Dr Appiah, however, says that it’s sad that the country would pay for deliveries and not pay for family planning.
“Because you see delivering a child, you deliver, take the person through anti-natal for nine months, you deliver the baby, you give immunizations, then we give all the services we give. Meanwhile, if the woman didn’t want that pregnancy, family planning would have prevented it. Look at the cost implications,” she highlights.
“So if we can pay for abortions, if we can pay for malnutrition, if we can pay for social services and take our children off the streets and we can’t pay for family planning, then it’s an issue,” she says.
Progress Made
The government, through collaboration with IPAS and MSI comprehensive abortion services, has been scaled up from two regions to eight out of the 10 regions since 2015.
“The government of Ghana committed to offering expanded contraceptive choices including a wider range of long acting and permanent methods. Presently, the method mix includes condoms, pills, implants, IUD’s/IUS, vasectomy and bilateral tubal ligation,” the report says.

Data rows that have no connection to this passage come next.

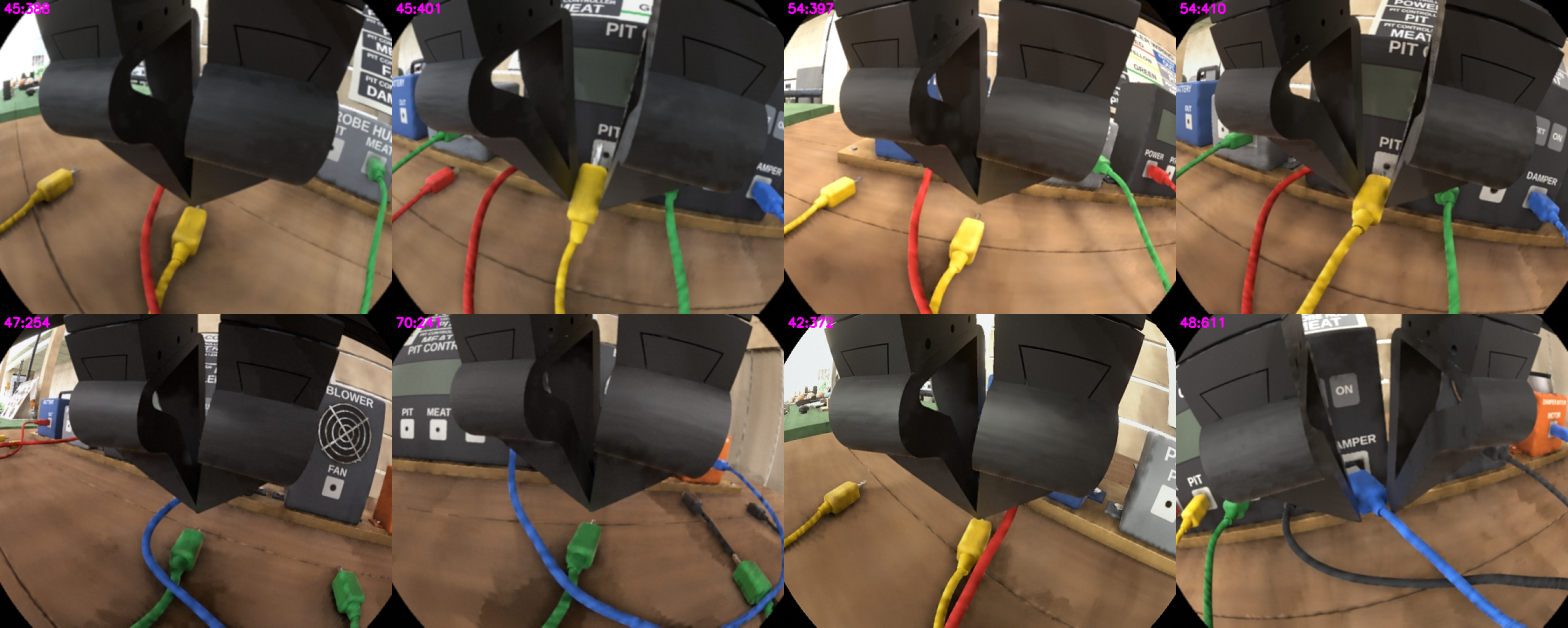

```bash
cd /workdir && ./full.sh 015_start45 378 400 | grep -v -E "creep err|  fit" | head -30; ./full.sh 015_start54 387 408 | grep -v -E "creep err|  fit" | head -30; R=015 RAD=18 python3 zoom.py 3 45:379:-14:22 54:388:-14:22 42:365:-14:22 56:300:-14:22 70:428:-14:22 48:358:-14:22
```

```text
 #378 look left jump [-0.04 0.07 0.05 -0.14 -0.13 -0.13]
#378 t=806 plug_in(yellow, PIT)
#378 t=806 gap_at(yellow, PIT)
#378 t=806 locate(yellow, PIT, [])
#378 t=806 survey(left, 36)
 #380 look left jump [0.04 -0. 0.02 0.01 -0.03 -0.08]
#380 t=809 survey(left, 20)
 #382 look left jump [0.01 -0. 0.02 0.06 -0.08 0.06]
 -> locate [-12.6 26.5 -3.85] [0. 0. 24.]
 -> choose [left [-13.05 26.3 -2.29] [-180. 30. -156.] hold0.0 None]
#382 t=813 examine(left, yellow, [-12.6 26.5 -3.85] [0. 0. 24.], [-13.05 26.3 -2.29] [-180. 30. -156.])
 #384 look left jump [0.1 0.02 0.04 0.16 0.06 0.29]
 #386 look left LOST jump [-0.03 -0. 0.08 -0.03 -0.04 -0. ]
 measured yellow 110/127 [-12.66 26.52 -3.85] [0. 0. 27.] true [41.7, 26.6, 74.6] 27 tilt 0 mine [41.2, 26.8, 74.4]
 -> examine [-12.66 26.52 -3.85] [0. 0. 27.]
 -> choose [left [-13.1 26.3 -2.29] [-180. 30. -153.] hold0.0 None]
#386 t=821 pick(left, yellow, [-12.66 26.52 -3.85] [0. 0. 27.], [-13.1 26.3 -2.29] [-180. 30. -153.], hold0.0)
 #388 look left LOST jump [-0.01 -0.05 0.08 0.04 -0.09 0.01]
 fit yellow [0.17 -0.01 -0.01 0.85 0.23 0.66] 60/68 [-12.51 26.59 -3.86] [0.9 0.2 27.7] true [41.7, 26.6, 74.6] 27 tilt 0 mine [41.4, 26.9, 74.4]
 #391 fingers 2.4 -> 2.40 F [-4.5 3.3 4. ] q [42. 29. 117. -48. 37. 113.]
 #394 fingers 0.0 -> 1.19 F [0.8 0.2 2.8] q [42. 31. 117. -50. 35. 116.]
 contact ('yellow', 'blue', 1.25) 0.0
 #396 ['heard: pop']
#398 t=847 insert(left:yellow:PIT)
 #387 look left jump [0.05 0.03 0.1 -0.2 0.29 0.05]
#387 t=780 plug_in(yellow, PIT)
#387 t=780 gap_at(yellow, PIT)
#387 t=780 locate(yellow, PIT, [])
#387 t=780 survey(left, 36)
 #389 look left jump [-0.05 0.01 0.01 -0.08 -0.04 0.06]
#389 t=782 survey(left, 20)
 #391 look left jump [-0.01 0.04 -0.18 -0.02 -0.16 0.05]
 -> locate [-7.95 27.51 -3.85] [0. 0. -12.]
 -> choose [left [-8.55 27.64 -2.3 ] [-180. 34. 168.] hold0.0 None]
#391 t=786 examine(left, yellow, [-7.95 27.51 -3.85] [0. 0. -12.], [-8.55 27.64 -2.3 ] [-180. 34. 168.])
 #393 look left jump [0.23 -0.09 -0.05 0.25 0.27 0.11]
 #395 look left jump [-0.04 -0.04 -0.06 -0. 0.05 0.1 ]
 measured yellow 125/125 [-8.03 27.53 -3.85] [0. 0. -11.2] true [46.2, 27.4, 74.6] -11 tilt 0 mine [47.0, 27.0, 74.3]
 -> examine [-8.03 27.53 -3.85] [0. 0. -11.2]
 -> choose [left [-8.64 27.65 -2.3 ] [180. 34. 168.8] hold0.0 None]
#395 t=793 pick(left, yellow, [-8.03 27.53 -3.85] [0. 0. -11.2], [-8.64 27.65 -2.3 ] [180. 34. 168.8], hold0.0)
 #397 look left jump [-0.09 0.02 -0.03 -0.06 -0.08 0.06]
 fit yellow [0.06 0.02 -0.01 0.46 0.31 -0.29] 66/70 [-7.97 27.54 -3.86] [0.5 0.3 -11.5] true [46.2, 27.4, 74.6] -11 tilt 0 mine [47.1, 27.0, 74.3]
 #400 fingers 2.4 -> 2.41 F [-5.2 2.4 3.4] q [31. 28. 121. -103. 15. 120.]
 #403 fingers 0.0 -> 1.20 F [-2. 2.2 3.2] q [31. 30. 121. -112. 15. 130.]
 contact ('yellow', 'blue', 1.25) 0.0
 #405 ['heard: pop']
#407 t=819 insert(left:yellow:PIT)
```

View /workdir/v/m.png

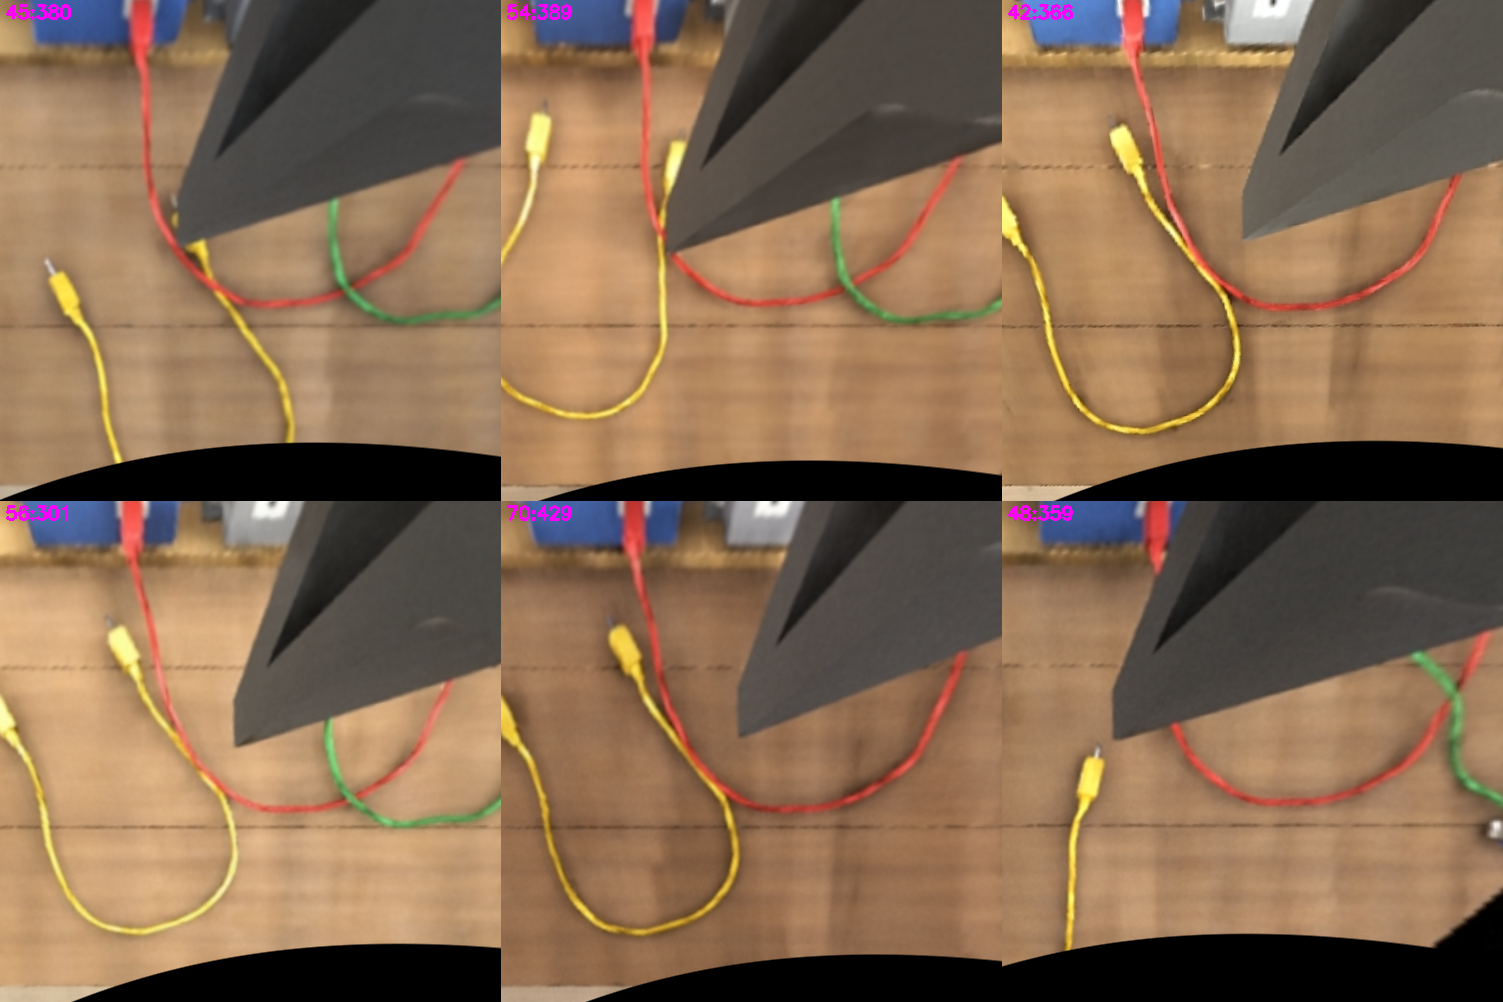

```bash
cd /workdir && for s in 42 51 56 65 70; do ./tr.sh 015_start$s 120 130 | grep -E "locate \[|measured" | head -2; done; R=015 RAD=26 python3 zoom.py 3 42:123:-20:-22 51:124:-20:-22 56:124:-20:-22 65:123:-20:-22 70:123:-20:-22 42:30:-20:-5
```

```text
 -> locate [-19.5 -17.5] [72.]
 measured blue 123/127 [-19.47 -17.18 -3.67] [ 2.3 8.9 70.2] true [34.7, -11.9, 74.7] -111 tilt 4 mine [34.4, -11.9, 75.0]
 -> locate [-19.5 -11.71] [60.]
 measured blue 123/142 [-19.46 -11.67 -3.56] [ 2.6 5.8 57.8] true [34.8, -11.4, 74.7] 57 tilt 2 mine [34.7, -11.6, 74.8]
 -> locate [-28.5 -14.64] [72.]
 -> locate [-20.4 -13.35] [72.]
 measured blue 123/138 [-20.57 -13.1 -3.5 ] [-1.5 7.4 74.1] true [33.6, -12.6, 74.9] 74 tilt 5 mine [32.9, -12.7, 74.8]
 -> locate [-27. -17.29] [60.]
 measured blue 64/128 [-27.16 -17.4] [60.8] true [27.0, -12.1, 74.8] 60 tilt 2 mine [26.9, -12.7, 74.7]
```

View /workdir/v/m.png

“Implanon has been introduced with a smooth transition to Implanon NXT in 2015. Sino implant has been introduced in the private sector by MSI Ghana. Limited quantities of IUS have been re-introduced in a few centers in the country,” a portion of the document adds.
The government of Ghana committed to provide adolescent-friendly services for sexually active young people with 218 fully functional adolescent friendly corners active 54 of which were built in 2015-2016.
Furthermore, the National Health Insurance Scheme (NHIS) has announced that from May 1, 2018, health facilities will kick-start a pilot project to include family planning in its services in six selected municipalities and districts across the country for valid NHIS subscribers.
The introduction of family planning onto the scheme is in collaboration with the Ghana Health Service as part of efforts to reduce maternal and infant mortality, unwanted pregnancies and abortion among the youth, which mostly led to school dropouts and health complications.
Madam Stella Adu-Amankwah, the Deputy Director of Corporate Affairs, National Health Insurance Authority (NHIA), says the NHIS is always looking at opportunities to meet your needs, especially the poor and vulnerable, and that is why it covers about 95 percent of disease conditions in the country,” she says.
The communities for the pilot are Nabdam, Bawku West and the Bolgatanga Municipal in the Upper East Region, Obuasi Municipal in the Ashanti Region, Adaklu-Anyigbe District in the Volta Region and Mankessim in the Central Region.
Thus, as the country slowly takes the necessary steps to ensure family planning is accessible to all free of charge, women like Mamuna will have to keep hope that the free family planning will be introduced in Grater Accra Region, specifically in her area soon.